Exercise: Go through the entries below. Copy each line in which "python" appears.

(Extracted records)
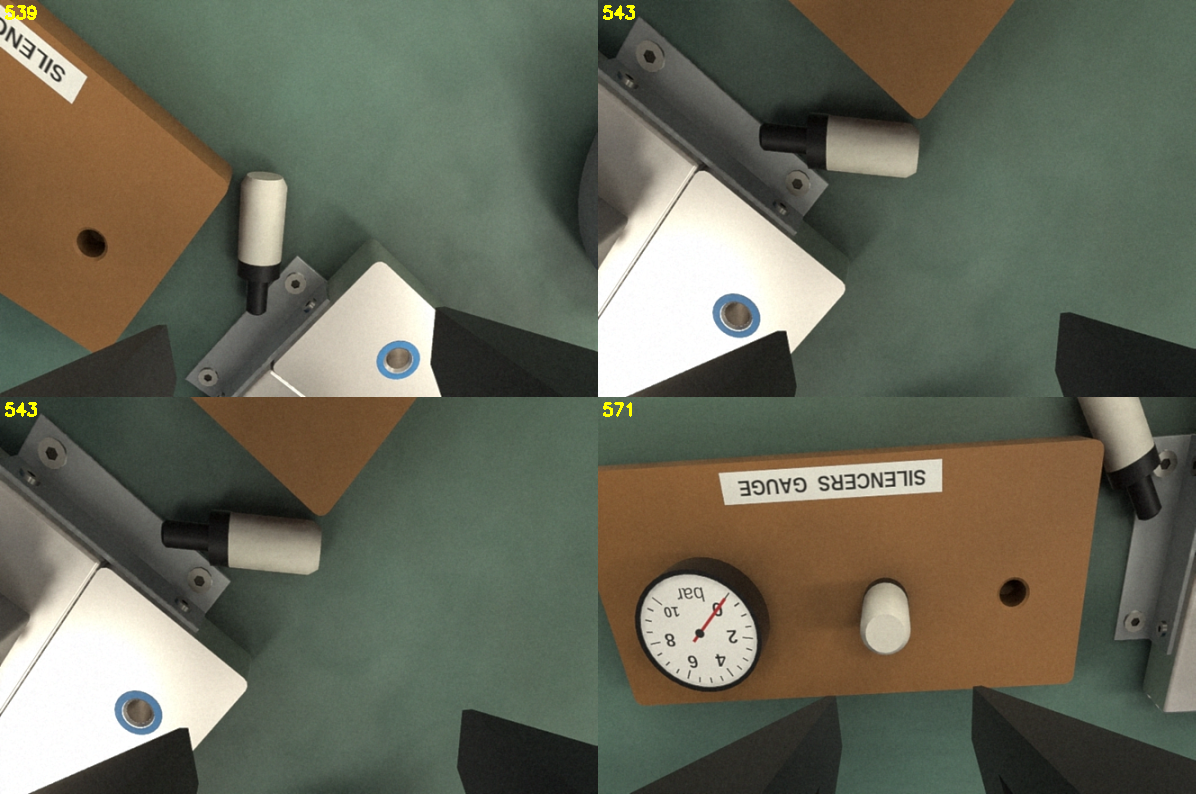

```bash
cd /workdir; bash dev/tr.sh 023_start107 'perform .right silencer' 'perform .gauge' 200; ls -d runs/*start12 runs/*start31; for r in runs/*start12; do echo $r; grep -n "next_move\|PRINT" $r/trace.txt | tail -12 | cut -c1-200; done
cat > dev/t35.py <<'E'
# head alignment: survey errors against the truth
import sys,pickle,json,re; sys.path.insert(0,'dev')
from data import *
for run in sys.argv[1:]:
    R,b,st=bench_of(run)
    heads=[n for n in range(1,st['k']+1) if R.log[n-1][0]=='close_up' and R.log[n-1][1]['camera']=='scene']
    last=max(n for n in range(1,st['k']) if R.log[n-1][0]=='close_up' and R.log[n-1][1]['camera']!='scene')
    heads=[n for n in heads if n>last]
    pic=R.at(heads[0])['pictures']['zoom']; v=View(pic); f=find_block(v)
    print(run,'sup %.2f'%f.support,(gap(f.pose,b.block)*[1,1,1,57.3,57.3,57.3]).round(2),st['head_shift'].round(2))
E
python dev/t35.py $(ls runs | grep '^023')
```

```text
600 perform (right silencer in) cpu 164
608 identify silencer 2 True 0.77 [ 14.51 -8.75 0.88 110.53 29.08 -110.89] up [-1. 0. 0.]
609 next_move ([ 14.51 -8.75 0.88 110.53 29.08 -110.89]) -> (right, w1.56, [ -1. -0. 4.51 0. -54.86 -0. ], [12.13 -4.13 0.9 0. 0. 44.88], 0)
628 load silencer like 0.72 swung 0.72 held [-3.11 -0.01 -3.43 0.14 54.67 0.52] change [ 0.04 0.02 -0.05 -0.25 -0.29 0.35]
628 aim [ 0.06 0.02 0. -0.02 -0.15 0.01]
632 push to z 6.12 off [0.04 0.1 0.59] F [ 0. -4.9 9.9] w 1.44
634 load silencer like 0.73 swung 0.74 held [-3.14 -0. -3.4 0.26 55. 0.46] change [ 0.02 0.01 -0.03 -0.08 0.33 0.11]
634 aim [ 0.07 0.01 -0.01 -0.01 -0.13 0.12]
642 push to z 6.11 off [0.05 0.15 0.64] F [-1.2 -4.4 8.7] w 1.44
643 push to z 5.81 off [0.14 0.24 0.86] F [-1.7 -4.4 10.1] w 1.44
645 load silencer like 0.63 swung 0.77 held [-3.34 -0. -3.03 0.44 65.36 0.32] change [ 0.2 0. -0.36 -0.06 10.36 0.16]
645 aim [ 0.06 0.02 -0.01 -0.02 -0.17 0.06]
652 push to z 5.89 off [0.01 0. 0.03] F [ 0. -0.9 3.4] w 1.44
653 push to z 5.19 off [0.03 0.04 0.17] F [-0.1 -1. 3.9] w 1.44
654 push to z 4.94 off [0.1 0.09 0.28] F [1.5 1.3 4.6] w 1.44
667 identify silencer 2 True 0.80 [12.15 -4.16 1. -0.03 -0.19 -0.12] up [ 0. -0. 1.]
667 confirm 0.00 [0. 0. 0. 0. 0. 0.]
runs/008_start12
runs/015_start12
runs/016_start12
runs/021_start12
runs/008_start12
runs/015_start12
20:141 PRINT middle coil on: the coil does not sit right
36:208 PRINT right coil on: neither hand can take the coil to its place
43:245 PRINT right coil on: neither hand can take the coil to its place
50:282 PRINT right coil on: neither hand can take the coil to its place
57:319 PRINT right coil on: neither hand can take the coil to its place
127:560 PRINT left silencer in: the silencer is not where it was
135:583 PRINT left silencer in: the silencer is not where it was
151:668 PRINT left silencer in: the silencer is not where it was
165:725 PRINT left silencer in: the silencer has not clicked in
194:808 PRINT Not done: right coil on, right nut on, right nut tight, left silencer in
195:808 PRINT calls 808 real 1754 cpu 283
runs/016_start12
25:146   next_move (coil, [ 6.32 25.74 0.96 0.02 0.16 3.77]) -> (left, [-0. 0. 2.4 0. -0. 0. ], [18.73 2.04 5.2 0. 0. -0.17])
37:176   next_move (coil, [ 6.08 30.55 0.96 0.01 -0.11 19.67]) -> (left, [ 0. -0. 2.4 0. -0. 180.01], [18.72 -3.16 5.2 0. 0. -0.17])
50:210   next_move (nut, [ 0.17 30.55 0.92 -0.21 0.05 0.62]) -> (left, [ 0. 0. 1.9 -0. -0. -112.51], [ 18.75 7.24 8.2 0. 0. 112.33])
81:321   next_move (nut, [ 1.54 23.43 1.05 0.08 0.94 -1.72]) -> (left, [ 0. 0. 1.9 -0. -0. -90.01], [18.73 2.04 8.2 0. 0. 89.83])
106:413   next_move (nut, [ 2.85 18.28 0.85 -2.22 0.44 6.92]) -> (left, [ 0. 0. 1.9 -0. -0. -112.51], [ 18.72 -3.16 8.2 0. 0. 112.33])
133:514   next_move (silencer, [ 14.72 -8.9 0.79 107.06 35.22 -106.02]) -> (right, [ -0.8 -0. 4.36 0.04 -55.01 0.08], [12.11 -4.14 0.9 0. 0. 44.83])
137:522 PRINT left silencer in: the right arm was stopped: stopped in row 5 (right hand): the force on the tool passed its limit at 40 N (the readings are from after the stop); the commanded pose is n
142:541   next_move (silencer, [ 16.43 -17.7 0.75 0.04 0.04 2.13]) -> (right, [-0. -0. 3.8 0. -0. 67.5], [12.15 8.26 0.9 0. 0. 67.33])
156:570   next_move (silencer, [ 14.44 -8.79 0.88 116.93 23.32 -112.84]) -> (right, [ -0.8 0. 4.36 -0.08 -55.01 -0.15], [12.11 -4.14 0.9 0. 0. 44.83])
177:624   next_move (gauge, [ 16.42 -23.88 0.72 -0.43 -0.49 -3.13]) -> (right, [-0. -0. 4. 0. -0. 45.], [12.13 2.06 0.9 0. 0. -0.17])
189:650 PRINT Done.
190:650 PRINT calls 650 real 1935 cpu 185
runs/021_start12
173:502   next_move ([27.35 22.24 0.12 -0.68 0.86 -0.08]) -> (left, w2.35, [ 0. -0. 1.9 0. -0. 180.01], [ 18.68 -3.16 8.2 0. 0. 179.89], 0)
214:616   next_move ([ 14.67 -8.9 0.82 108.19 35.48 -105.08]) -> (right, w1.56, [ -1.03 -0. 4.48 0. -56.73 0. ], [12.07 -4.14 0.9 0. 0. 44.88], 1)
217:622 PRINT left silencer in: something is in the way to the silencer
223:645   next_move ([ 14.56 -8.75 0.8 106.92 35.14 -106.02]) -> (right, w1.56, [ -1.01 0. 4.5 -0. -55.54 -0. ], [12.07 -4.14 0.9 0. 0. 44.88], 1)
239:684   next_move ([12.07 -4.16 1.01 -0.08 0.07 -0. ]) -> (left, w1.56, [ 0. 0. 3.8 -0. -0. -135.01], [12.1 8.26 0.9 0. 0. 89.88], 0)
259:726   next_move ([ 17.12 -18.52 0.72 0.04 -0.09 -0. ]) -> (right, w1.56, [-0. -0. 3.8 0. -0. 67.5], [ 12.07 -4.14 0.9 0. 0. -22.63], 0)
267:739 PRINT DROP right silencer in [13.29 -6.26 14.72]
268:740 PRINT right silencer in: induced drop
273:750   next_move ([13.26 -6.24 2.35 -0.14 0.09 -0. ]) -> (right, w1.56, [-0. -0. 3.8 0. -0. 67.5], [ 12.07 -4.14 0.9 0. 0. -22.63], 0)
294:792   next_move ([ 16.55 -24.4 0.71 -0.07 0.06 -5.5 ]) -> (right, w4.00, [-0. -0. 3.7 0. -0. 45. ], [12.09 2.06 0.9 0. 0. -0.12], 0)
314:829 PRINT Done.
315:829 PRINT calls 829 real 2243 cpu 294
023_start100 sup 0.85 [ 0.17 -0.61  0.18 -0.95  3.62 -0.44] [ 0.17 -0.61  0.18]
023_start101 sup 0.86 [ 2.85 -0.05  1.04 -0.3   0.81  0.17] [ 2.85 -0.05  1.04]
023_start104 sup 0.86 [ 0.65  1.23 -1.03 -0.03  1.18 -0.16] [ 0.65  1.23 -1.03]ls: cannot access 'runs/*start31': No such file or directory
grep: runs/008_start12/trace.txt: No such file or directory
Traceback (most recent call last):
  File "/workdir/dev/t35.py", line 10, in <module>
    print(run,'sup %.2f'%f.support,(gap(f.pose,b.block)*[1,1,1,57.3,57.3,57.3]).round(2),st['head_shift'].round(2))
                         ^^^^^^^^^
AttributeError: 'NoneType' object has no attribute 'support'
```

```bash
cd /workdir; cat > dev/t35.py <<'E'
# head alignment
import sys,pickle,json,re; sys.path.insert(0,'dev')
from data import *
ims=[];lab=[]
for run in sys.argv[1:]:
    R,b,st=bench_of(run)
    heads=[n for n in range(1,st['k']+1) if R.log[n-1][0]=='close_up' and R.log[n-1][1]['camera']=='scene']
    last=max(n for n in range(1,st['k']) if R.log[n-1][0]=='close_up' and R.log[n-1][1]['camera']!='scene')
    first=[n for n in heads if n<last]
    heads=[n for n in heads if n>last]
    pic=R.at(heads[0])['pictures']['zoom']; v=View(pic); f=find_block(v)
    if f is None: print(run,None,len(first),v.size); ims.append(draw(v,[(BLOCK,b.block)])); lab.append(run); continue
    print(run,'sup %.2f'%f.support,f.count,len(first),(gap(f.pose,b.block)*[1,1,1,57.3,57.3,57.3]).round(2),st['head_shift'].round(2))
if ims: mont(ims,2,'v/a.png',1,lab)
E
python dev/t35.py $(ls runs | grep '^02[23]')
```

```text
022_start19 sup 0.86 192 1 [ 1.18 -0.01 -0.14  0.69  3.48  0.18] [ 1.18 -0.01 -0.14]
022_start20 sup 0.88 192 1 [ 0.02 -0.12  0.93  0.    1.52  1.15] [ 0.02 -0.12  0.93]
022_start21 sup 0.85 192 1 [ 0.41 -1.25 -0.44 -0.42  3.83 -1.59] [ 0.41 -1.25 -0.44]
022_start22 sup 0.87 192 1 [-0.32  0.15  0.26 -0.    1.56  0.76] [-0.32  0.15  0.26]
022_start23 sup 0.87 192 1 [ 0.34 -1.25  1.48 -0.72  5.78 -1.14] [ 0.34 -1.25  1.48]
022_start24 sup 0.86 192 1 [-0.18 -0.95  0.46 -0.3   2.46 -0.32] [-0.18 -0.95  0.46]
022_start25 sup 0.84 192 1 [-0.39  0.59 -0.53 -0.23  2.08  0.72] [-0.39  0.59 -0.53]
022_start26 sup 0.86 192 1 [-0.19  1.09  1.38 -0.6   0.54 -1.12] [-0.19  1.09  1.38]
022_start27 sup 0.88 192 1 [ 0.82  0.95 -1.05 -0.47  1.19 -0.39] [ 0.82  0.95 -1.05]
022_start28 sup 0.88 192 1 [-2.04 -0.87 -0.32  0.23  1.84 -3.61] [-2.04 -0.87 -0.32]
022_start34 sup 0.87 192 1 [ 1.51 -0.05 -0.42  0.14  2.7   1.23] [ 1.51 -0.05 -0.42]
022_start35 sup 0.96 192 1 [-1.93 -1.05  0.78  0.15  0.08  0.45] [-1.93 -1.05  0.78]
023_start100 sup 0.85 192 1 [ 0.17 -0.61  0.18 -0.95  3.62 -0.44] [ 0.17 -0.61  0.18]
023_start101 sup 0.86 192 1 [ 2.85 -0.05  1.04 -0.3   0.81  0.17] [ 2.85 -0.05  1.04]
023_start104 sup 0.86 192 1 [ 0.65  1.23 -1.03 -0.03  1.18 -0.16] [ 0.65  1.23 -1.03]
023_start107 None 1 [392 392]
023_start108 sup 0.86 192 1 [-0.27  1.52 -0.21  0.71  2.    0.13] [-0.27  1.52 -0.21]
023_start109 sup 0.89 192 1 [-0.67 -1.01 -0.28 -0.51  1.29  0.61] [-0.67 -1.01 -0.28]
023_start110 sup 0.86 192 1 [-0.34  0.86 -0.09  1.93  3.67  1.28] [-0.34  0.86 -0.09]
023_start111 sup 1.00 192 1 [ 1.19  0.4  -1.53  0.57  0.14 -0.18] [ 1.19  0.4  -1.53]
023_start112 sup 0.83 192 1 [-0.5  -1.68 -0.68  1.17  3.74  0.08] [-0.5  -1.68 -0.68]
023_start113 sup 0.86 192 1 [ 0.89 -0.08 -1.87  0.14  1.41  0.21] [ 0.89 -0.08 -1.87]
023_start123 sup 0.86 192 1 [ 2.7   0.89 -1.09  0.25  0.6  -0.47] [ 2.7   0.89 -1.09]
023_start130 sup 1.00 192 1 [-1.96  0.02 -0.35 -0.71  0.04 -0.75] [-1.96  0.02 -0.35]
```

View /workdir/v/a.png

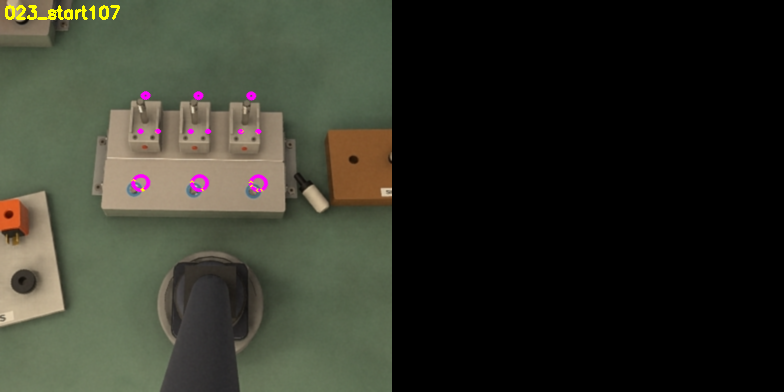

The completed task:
python dev/t35.py $(ls runs | grep '^023')
python dev/t35.py $(ls runs | grep '^02[23]')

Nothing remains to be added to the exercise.